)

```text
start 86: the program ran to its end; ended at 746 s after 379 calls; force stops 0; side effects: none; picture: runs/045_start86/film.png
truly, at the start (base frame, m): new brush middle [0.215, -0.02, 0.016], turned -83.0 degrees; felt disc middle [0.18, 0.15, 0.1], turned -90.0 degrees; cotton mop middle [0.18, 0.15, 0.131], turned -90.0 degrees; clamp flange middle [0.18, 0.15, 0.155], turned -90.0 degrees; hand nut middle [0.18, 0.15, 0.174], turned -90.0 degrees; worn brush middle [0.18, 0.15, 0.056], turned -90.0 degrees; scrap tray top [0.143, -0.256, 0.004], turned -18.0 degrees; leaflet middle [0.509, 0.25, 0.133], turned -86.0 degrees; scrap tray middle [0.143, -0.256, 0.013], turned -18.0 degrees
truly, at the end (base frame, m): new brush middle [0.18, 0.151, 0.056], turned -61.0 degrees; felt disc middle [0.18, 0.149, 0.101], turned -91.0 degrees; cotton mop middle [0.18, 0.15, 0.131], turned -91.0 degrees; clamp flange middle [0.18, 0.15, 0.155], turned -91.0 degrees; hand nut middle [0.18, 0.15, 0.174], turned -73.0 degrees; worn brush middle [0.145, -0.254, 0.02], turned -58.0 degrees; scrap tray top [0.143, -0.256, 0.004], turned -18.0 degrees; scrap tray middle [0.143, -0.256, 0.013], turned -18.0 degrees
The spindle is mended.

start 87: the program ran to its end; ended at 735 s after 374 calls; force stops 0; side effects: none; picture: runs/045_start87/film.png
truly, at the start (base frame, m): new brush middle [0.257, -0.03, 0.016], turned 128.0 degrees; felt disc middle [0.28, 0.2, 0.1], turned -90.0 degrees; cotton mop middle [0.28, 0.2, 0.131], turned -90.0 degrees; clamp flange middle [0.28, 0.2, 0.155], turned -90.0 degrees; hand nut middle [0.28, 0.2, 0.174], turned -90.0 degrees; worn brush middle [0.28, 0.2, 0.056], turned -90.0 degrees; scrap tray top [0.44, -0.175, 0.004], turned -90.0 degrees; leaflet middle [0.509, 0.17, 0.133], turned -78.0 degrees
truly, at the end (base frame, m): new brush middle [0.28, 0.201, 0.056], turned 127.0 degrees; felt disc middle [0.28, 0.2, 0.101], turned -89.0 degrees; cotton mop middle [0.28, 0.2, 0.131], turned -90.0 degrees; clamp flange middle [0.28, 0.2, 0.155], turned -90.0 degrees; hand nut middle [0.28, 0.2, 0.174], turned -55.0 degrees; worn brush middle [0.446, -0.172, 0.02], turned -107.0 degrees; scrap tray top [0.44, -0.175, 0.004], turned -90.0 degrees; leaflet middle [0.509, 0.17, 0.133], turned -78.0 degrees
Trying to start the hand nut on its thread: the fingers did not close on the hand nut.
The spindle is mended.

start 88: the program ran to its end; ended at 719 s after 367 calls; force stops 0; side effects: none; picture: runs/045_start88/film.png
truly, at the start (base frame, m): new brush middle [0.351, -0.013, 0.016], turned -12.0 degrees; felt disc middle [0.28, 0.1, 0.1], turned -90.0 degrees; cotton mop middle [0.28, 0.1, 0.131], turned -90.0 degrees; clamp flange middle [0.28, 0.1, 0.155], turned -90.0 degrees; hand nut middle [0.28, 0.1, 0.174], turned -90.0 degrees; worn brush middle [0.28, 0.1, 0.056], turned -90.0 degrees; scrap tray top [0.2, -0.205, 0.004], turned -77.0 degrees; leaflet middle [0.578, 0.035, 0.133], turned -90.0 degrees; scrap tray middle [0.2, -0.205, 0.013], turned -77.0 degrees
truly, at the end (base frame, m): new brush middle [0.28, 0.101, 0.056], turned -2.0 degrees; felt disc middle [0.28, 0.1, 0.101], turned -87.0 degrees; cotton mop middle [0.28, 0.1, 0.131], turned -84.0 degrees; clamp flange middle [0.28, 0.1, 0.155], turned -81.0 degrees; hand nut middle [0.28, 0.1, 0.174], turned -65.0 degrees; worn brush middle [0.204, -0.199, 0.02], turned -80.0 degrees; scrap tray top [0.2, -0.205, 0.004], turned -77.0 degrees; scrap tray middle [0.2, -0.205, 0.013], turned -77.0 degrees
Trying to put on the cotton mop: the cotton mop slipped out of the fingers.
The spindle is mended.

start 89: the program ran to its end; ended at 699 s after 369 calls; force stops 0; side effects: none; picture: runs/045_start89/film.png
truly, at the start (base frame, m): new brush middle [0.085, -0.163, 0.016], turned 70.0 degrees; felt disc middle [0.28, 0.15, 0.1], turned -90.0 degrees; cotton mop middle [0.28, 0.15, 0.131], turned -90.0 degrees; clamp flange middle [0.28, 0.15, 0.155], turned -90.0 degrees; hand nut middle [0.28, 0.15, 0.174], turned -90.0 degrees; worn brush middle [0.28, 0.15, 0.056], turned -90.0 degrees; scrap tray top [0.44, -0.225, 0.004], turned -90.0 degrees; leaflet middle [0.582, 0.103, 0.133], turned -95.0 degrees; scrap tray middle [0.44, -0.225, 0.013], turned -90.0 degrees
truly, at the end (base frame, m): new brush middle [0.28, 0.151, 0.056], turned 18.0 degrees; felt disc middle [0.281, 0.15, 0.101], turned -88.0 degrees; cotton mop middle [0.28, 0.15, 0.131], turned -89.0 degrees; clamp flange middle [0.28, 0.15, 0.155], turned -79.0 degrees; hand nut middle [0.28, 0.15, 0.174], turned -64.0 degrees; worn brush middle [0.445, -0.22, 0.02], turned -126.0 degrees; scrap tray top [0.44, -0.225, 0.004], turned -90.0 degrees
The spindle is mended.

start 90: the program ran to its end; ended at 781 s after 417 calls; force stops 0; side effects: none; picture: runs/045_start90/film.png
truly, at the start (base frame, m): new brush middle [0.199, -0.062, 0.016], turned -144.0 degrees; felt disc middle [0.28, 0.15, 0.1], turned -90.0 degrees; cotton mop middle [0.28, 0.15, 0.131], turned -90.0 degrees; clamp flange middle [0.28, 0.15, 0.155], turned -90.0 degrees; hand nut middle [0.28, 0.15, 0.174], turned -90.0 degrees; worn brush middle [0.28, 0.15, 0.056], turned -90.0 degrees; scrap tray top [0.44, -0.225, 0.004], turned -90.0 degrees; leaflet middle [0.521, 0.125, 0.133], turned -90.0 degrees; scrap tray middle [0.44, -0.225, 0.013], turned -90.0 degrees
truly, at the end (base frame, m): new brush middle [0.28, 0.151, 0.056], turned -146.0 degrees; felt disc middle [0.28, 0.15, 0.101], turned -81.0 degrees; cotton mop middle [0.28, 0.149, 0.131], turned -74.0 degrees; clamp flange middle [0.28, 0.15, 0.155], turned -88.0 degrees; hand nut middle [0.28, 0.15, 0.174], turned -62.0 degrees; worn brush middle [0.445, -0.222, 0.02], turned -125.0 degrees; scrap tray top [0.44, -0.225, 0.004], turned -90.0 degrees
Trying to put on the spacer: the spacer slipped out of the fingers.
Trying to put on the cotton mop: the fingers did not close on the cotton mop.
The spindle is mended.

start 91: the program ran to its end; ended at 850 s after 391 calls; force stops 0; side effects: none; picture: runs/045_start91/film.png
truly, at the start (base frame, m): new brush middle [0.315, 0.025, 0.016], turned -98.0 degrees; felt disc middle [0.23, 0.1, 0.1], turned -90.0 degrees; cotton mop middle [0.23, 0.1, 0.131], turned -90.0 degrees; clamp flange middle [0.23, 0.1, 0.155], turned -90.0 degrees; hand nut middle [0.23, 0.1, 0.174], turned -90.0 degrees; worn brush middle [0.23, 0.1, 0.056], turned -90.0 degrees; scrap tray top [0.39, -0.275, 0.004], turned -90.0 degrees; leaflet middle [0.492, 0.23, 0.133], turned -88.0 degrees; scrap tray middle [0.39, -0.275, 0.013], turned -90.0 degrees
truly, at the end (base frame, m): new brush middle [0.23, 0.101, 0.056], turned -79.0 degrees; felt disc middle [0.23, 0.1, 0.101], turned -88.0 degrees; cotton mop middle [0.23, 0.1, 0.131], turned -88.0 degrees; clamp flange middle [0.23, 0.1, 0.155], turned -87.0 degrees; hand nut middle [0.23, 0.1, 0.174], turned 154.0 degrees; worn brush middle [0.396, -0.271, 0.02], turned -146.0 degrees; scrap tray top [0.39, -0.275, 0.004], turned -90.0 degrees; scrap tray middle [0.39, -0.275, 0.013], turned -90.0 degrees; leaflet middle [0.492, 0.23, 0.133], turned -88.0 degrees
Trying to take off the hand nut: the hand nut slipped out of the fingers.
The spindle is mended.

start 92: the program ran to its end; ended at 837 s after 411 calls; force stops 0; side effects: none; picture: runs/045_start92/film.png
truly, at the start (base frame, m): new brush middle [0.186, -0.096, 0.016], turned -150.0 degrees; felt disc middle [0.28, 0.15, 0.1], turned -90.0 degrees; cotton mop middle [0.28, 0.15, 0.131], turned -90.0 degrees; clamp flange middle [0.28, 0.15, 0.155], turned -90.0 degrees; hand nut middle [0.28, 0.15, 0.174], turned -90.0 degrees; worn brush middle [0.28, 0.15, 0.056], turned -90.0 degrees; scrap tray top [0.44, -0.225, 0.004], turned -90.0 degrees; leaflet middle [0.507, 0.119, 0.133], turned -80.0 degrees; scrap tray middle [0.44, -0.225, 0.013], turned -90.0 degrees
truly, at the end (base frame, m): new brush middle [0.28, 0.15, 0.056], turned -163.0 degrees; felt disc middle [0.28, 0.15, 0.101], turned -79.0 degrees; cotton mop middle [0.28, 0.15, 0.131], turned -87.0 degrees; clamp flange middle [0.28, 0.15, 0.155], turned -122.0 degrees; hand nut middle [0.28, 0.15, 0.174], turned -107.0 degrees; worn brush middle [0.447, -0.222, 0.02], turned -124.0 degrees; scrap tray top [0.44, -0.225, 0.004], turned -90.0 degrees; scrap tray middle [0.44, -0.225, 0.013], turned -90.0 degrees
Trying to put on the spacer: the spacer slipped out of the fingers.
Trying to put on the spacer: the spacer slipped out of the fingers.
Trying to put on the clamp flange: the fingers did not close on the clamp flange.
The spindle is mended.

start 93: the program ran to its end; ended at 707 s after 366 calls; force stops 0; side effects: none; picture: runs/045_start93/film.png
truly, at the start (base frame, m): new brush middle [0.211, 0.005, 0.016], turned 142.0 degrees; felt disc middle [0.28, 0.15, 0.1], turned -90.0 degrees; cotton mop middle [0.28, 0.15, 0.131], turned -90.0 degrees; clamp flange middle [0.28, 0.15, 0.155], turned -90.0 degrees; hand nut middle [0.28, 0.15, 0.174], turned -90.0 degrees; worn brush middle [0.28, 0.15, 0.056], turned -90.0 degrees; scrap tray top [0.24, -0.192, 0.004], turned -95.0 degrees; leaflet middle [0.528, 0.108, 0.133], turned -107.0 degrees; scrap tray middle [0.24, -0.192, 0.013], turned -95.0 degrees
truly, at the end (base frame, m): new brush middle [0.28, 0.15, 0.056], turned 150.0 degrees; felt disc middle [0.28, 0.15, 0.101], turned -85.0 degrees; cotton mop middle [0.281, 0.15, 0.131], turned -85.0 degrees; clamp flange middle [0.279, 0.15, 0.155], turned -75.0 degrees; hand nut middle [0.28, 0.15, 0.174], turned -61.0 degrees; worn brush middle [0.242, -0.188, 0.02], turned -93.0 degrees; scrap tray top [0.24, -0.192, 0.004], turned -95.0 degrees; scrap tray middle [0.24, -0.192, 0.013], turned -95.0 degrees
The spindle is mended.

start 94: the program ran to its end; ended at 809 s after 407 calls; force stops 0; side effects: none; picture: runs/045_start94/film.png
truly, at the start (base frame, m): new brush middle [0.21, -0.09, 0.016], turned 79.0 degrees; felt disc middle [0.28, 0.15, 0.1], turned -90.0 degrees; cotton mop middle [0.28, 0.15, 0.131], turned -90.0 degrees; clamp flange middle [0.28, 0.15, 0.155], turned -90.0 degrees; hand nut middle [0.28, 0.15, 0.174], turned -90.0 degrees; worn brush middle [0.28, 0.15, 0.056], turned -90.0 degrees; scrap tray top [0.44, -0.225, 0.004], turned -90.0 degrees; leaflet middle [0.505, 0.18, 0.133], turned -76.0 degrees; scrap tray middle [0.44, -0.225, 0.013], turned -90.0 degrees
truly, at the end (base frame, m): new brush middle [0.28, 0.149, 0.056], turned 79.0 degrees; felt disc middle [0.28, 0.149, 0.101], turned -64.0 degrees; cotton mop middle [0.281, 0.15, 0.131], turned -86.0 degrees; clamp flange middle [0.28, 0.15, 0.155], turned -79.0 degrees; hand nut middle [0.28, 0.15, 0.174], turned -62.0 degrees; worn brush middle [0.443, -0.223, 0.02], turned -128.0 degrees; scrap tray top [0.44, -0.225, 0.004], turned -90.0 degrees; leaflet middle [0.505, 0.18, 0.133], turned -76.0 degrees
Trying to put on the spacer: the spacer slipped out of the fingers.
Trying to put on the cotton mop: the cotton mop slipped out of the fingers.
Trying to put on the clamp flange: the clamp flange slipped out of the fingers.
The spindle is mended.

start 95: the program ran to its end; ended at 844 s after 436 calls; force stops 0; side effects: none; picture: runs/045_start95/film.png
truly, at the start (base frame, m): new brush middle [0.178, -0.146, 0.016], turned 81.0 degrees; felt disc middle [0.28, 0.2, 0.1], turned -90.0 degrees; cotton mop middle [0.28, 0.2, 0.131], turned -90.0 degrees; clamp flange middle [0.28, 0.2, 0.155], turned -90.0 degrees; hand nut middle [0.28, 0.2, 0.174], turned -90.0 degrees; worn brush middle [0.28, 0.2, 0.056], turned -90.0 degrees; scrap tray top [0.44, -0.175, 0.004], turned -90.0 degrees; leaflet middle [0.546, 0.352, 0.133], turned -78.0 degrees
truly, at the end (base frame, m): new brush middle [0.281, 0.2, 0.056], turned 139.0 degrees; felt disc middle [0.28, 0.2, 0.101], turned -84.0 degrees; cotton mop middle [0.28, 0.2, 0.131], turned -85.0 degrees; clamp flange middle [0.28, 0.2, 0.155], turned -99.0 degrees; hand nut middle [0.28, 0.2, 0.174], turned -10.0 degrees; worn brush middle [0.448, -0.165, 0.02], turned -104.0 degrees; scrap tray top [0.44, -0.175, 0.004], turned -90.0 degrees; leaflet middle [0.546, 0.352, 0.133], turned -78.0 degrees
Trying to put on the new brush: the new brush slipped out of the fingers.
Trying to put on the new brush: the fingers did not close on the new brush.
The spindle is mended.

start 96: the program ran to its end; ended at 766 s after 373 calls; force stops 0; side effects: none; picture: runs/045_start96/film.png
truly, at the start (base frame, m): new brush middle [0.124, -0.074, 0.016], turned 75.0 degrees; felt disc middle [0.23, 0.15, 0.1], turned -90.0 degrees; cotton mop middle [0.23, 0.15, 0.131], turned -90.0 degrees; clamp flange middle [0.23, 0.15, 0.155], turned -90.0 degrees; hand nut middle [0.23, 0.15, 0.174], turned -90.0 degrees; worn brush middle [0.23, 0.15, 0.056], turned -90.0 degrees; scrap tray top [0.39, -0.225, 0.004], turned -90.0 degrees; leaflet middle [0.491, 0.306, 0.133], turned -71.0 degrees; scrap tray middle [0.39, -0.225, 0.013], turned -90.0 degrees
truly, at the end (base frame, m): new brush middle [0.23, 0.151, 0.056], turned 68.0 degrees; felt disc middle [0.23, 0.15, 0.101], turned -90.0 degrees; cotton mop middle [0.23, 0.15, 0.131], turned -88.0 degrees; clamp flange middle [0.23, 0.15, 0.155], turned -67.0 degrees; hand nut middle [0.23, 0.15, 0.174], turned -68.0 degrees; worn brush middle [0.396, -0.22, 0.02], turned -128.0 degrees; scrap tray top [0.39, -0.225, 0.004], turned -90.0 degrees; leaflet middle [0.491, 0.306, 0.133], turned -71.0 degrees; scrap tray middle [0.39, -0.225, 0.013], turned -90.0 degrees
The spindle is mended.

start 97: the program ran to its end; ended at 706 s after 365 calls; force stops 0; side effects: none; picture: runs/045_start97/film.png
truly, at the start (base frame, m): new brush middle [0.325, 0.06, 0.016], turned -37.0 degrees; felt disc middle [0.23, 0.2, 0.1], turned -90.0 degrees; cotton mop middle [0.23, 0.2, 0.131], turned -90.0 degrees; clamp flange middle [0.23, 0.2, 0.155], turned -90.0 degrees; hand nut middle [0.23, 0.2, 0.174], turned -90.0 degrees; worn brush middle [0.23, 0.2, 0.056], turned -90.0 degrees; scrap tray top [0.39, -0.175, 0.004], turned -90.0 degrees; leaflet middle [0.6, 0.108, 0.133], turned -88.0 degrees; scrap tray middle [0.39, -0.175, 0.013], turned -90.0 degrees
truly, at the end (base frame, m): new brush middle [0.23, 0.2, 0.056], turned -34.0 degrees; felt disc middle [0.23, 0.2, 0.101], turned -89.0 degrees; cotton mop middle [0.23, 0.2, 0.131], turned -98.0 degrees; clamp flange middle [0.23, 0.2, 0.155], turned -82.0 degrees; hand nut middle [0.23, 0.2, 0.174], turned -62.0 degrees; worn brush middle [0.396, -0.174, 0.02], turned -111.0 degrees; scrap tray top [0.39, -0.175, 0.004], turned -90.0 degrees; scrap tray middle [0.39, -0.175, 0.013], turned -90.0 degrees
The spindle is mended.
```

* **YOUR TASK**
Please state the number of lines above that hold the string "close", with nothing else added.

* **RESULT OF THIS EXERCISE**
4